Non à l’« illectronisme » !

Présenté début 2018, le plan stratégique d’inclusion numérique vise « à donner accès et initier, chaque individu, aux pratiques et aux compétences » du secteur. Éviter l’« illectronisme », c’est-à-dire ne pas savoir manier la machine (l’ordinateur) et rencontrer des problèmes liés aux contenus.

Mais « pour être convaincant, il faut être convaincu ». Au sein des organismes en charge de l’accompagnement, il est possible de retrouver chez certains employés les mêmes réticences, les mêmes interrogations que ceux qui leur font face. Il était donc essentiel que ces futurs transmetteurs soient eux-mêmes formés. Ainsi à la MSA, un travail de formation interne a été opéré. Tout comme à la CAF où, avec la mise en place des Digital Days, les salariés, lors d’ateliers courts, ont trouvé réponse à des colles comme « Comment utiliser Facebook ? » et ont fait évoluer leurs avis.

Le deuxième chantier a été la mise en place d’un grand plan d’action anti-zone blanche devant garantir l’inclusion géographique, primordiale aux autres mesures. Des formateurs formés, un maillage du réseau renforcé, la véritable action du Grain pouvait se développer.

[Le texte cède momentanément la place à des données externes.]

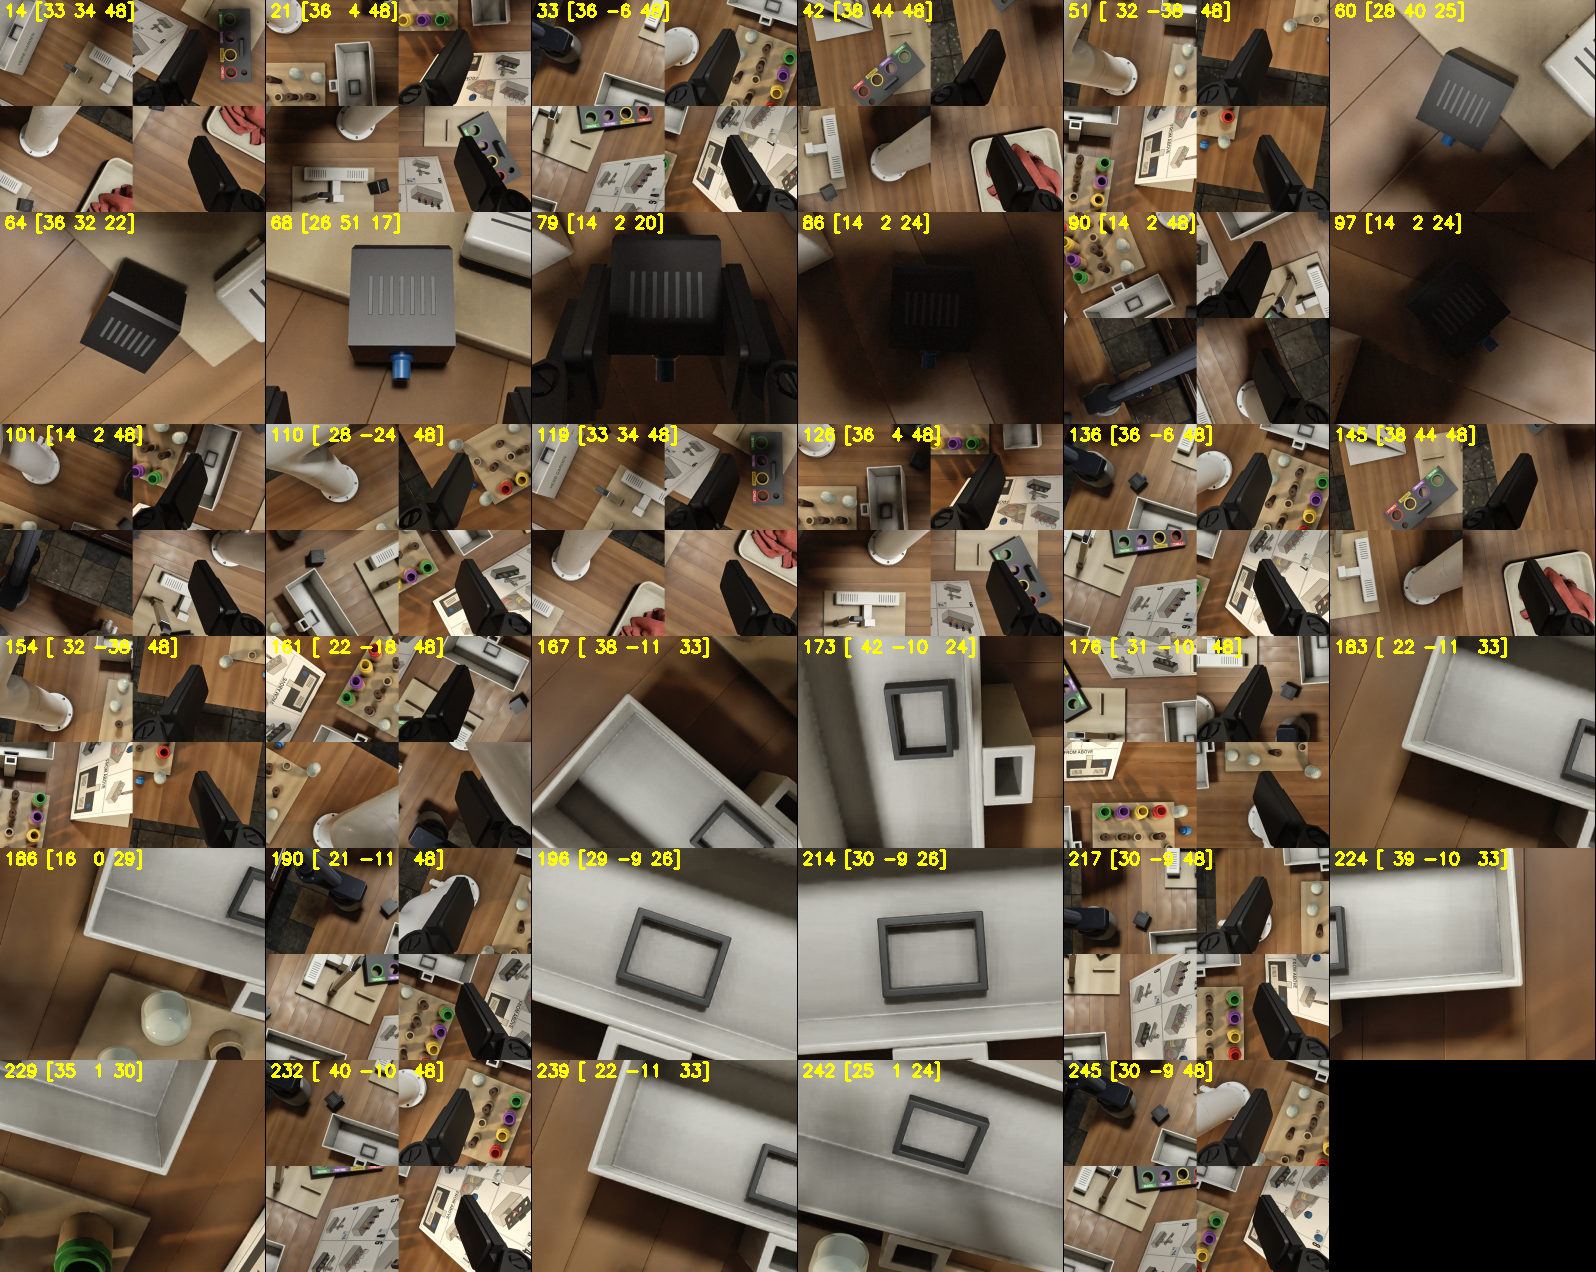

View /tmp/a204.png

L’accueil et la formation du public

Le numérique peut être perçu comme un moyen de communication offrant une ouverture sur le monde sans précédent. Il peut tout aussi bien nous renvoyer à un sentiment profond de solitude. Bloqué, sans personne physique pour nous renseigner, nous indiquer sur quel bouton appuyer, nous voilà… coupés du monde. « Faire de la France une société humaine et numérique » passe donc par l’accueil des personnes en difficulté avec le Net et par la mise à disposition de matériel en accès gratuit. Pour cela, en octobre 2016 dans notre département précurseur, une nouvelle Maison de services au public (MSAP) a été ouverte à l’initiative de la préfecture. Ces MSAP permettent de trouver le bon interlocuteur, d’être guidé pour les démarches administratives, d’utiliser le matériel en libre accès et surtout d’être accompagné pour surfer ou pour une démarche en ligne. Le Grain a pour projet d’établir une carte répertoriant tous les lieux d’accès gratuit à Internet.

« On a arrêté de travailler pour les gens. On travaille avec eux », résume un acteur du Grain. Que ce soit à la CAF ou à la MSA, le discours est le même. L’indépendance numérique ne se donne pas, elle s’acquiert.

Face à des personnes qui manquent de confiance ou qui sont impressionnées, le travail des accueillants est avant tout d’ordre psychologique. Il consiste à rassurer, à mettre en confiance en dégonflant le côté technique. Cela fait, vient le temps de l’accompagnement. Prise en main et familiarisation avec les « machines » permettent ensuite aux personnes accueillies de faire des premiers pas assurés. Guidées, conseillées, formées, ces personnes sont ensuite en mesure d’en tirer le meilleur parti. Libre à elles alors de surfer la crête des vagues de l’information, du savoir mis à la disposition de tous, de faciliter leurs démarches administratives ou de se laisser emporter par les flots tumultueux de la Toile.